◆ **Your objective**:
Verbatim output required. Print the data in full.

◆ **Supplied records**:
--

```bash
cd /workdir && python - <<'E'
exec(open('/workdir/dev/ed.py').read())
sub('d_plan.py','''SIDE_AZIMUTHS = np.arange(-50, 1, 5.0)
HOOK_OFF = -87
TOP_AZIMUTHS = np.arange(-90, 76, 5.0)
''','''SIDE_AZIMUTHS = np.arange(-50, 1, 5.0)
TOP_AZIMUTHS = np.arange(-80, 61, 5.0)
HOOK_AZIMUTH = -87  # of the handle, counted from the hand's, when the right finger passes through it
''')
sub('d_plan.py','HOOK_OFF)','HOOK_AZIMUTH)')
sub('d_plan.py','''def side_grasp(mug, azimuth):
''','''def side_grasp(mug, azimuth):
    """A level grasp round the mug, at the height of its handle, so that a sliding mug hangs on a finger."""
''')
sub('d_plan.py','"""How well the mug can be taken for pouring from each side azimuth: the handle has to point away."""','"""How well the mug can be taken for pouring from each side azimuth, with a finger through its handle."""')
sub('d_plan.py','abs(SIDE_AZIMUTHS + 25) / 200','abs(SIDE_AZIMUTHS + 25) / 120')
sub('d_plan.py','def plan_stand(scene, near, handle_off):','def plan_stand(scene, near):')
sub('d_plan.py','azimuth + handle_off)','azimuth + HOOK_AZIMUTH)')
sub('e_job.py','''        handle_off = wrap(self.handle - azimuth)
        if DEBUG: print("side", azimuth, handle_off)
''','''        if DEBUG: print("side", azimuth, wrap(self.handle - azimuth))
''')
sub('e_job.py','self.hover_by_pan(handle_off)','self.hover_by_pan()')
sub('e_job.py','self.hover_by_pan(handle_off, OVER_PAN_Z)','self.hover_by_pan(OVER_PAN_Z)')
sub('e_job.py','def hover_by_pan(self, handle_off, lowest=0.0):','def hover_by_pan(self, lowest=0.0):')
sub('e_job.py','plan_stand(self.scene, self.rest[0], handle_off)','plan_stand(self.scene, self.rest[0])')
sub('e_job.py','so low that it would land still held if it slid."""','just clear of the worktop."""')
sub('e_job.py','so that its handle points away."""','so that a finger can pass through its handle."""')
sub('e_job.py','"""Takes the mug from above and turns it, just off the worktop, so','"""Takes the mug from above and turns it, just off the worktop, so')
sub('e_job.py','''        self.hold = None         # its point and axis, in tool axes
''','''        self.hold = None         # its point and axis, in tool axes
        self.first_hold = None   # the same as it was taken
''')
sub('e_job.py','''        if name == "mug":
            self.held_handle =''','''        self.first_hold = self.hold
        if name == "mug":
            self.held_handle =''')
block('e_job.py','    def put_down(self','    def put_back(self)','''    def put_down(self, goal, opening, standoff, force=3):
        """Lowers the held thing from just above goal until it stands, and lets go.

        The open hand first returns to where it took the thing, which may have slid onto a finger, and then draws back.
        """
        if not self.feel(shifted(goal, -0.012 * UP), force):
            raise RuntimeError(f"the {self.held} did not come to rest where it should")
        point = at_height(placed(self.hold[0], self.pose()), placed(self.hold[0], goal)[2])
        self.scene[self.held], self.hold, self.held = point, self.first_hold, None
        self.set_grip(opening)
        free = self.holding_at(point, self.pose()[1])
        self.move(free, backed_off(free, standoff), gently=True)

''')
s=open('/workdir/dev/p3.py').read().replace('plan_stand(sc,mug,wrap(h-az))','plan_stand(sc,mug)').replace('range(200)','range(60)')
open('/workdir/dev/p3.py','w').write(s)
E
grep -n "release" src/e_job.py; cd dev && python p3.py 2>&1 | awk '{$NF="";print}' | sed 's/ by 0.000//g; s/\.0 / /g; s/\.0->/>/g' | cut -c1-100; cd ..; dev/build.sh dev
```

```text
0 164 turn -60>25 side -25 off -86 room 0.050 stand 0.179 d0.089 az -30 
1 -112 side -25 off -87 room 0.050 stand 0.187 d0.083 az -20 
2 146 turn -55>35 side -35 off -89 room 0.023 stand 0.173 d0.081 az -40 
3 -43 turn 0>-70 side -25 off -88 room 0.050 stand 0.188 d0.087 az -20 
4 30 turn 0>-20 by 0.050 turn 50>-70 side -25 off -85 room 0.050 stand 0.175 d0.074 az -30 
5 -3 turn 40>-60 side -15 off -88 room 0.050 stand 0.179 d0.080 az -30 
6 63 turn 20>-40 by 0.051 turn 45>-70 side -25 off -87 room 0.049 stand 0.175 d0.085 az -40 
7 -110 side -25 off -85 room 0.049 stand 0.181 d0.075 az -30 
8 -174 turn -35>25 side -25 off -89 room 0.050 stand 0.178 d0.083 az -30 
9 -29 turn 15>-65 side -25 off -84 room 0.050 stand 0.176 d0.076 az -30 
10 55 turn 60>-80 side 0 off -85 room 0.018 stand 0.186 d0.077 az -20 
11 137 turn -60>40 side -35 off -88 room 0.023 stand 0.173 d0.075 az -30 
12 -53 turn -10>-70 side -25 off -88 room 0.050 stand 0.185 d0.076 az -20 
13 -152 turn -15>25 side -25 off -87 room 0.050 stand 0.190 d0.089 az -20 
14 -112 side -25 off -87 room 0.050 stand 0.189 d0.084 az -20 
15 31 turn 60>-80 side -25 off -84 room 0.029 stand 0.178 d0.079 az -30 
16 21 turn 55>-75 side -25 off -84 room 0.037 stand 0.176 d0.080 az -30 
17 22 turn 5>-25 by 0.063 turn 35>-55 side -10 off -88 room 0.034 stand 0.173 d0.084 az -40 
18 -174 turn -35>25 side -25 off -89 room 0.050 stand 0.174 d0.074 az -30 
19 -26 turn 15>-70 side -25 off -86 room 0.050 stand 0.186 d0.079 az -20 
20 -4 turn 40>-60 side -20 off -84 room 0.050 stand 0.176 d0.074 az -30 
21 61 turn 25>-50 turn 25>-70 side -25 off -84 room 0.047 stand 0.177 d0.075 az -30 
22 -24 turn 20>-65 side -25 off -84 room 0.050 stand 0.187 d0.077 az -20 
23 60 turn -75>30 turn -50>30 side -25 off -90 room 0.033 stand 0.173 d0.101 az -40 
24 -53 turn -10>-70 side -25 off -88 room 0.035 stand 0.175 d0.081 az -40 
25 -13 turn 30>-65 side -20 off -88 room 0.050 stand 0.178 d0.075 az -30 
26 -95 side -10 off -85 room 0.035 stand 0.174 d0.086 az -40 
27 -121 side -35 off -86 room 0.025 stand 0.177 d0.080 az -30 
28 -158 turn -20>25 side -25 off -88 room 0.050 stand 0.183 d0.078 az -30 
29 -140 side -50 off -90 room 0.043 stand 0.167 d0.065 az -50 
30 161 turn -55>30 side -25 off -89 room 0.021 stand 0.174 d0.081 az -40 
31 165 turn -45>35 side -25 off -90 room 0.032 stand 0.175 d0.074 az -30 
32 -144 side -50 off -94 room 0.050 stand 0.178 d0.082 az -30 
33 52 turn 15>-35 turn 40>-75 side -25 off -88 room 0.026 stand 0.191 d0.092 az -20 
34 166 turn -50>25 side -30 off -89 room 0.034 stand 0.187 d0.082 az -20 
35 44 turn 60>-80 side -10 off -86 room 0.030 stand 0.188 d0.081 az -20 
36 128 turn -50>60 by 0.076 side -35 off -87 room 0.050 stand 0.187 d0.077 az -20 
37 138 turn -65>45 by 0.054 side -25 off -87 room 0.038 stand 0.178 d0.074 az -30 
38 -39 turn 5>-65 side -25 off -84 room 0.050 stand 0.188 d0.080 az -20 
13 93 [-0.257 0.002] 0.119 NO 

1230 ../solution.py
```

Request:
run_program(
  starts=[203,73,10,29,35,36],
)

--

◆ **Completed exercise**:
```bash
cd /workdir && python - <<'E'
exec(open('/workdir/dev/ed.py').read())
sub('d_plan.py','''SIDE_AZIMUTHS = np.arange(-50, 1, 5.0)
HOOK_OFF = -87
TOP_AZIMUTHS = np.arange(-90, 76, 5.0)
''','''SIDE_AZIMUTHS = np.arange(-50, 1, 5.0)
TOP_AZIMUTHS = np.arange(-80, 61, 5.0)
HOOK_AZIMUTH = -87  # of the handle, counted from the hand's, when the right finger passes through it
''')
sub('d_plan.py','HOOK_OFF)','HOOK_AZIMUTH)')
sub('d_plan.py','''def side_grasp(mug, azimuth):
''','''def side_grasp(mug, azimuth):
    """A level grasp round the mug, at the height of its handle, so that a sliding mug hangs on a finger."""
''')
sub('d_plan.py','"""How well the mug can be taken for pouring from each side azimuth: the handle has to point away."""','"""How well the mug can be taken for pouring from each side azimuth, with a finger through its handle."""')
sub('d_plan.py','abs(SIDE_AZIMUTHS + 25) / 200','abs(SIDE_AZIMUTHS + 25) / 120')
sub('d_plan.py','def plan_stand(scene, near, handle_off):','def plan_stand(scene, near):')
sub('d_plan.py','azimuth + handle_off)','azimuth + HOOK_AZIMUTH)')
sub('e_job.py','''        handle_off = wrap(self.handle - azimuth)
        if DEBUG: print("side", azimuth, handle_off)
''','''        if DEBUG: print("side", azimuth, wrap(self.handle - azimuth))
''')
sub('e_job.py','self.hover_by_pan(handle_off)','self.hover_by_pan()')
sub('e_job.py','self.hover_by_pan(handle_off, OVER_PAN_Z)','self.hover_by_pan(OVER_PAN_Z)')
sub('e_job.py','def hover_by_pan(self, handle_off, lowest=0.0):','def hover_by_pan(self, lowest=0.0):')
sub('e_job.py','plan_stand(self.scene, self.rest[0], handle_off)','plan_stand(self.scene, self.rest[0])')
sub('e_job.py','so low that it would land still held if it slid."""','just clear of the worktop."""')
sub('e_job.py','so that its handle points away."""','so that a finger can pass through its handle."""')
sub('e_job.py','"""Takes the mug from above and turns it, just off the worktop, so','"""Takes the mug from above and turns it, just off the worktop, so')
sub('e_job.py','''        self.hold = None         # its point and axis, in tool axes
''','''        self.hold = None         # its point and axis, in tool axes
        self.first_hold = None   # the same as it was taken
''')
sub('e_job.py','''        if name == "mug":
            self.held_handle =''','''        self.first_hold = self.hold
        if name == "mug":
            self.held_handle =''')
block('e_job.py','    def put_down(self','    def put_back(self)','''    def put_down(self, goal, opening, standoff, force=3):
        """Lowers the held thing from just above goal until it stands, and lets go.

        The open hand first returns to where it took the thing, which may have slid onto a finger, and then draws back.
        """
        if not self.feel(shifted(goal, -0.012 * UP), force):
            raise RuntimeError(f"the {self.held} did not come to rest where it should")
        point = at_height(placed(self.hold[0], self.pose()), placed(self.hold[0], goal)[2])
        self.scene[self.held], self.hold, self.held = point, self.first_hold, None
        self.set_grip(opening)
        free = self.holding_at(point, self.pose()[1])
        self.move(free, backed_off(free, standoff), gently=True)

''')
s=open('/workdir/dev/p3.py').read().replace('plan_stand(sc,mug,wrap(h-az))','plan_stand(sc,mug)').replace('range(200)','range(60)')
open('/workdir/dev/p3.py','w').write(s)
E
grep -n "release" src/e_job.py; cd dev && python p3.py 2>&1 | awk '{$NF="";print}' | sed 's/ by 0.000//g; s/\.0 / /g; s/\.0->/>/g' | cut -c1-100; cd ..; dev/build.sh dev
```

```text
0 164 turn -60>25 side -25 off -86 room 0.050 stand 0.179 d0.089 az -30 
1 -112 side -25 off -87 room 0.050 stand 0.187 d0.083 az -20 
2 146 turn -55>35 side -35 off -89 room 0.023 stand 0.173 d0.081 az -40 
3 -43 turn 0>-70 side -25 off -88 room 0.050 stand 0.188 d0.087 az -20 
4 30 turn 0>-20 by 0.050 turn 50>-70 side -25 off -85 room 0.050 stand 0.175 d0.074 az -30 
5 -3 turn 40>-60 side -15 off -88 room 0.050 stand 0.179 d0.080 az -30 
6 63 turn 20>-40 by 0.051 turn 45>-70 side -25 off -87 room 0.049 stand 0.175 d0.085 az -40 
7 -110 side -25 off -85 room 0.049 stand 0.181 d0.075 az -30 
8 -174 turn -35>25 side -25 off -89 room 0.050 stand 0.178 d0.083 az -30 
9 -29 turn 15>-65 side -25 off -84 room 0.050 stand 0.176 d0.076 az -30 
10 55 turn 60>-80 side 0 off -85 room 0.018 stand 0.186 d0.077 az -20 
11 137 turn -60>40 side -35 off -88 room 0.023 stand 0.173 d0.075 az -30 
12 -53 turn -10>-70 side -25 off -88 room 0.050 stand 0.185 d0.076 az -20 
13 -152 turn -15>25 side -25 off -87 room 0.050 stand 0.190 d0.089 az -20 
14 -112 side -25 off -87 room 0.050 stand 0.189 d0.084 az -20 
15 31 turn 60>-80 side -25 off -84 room 0.029 stand 0.178 d0.079 az -30 
16 21 turn 55>-75 side -25 off -84 room 0.037 stand 0.176 d0.080 az -30 
17 22 turn 5>-25 by 0.063 turn 35>-55 side -10 off -88 room 0.034 stand 0.173 d0.084 az -40 
18 -174 turn -35>25 side -25 off -89 room 0.050 stand 0.174 d0.074 az -30 
19 -26 turn 15>-70 side -25 off -86 room 0.050 stand 0.186 d0.079 az -20 
20 -4 turn 40>-60 side -20 off -84 room 0.050 stand 0.176 d0.074 az -30 
21 61 turn 25>-50 turn 25>-70 side -25 off -84 room 0.047 stand 0.177 d0.075 az -30 
22 -24 turn 20>-65 side -25 off -84 room 0.050 stand 0.187 d0.077 az -20 
23 60 turn -75>30 turn -50>30 side -25 off -90 room 0.033 stand 0.173 d0.101 az -40 
24 -53 turn -10>-70 side -25 off -88 room 0.035 stand 0.175 d0.081 az -40 
25 -13 turn 30>-65 side -20 off -88 room 0.050 stand 0.178 d0.075 az -30 
26 -95 side -10 off -85 room 0.035 stand 0.174 d0.086 az -40 
27 -121 side -35 off -86 room 0.025 stand 0.177 d0.080 az -30 
28 -158 turn -20>25 side -25 off -88 room 0.050 stand 0.183 d0.078 az -30 
29 -140 side -50 off -90 room 0.043 stand 0.167 d0.065 az -50 
30 161 turn -55>30 side -25 off -89 room 0.021 stand 0.174 d0.081 az -40 
31 165 turn -45>35 side -25 off -90 room 0.032 stand 0.175 d0.074 az -30 
32 -144 side -50 off -94 room 0.050 stand 0.178 d0.082 az -30 
33 52 turn 15>-35 turn 40>-75 side -25 off -88 room 0.026 stand 0.191 d0.092 az -20 
34 166 turn -50>25 side -30 off -89 room 0.034 stand 0.187 d0.082 az -20 
35 44 turn 60>-80 side -10 off -86 room 0.030 stand 0.188 d0.081 az -20 
36 128 turn -50>60 by 0.076 side -35 off -87 room 0.050 stand 0.187 d0.077 az -20 
37 138 turn -65>45 by 0.054 side -25 off -87 room 0.038 stand 0.178 d0.074 az -30 
38 -39 turn 5>-65 side -25 off -84 room 0.050 stand 0.188 d0.080 az -20 
13 93 [-0.257 0.002] 0.119 NO 

1230 ../solution.py
```

Request:
run_program(
  starts=[203,73,10,29,35,36],
)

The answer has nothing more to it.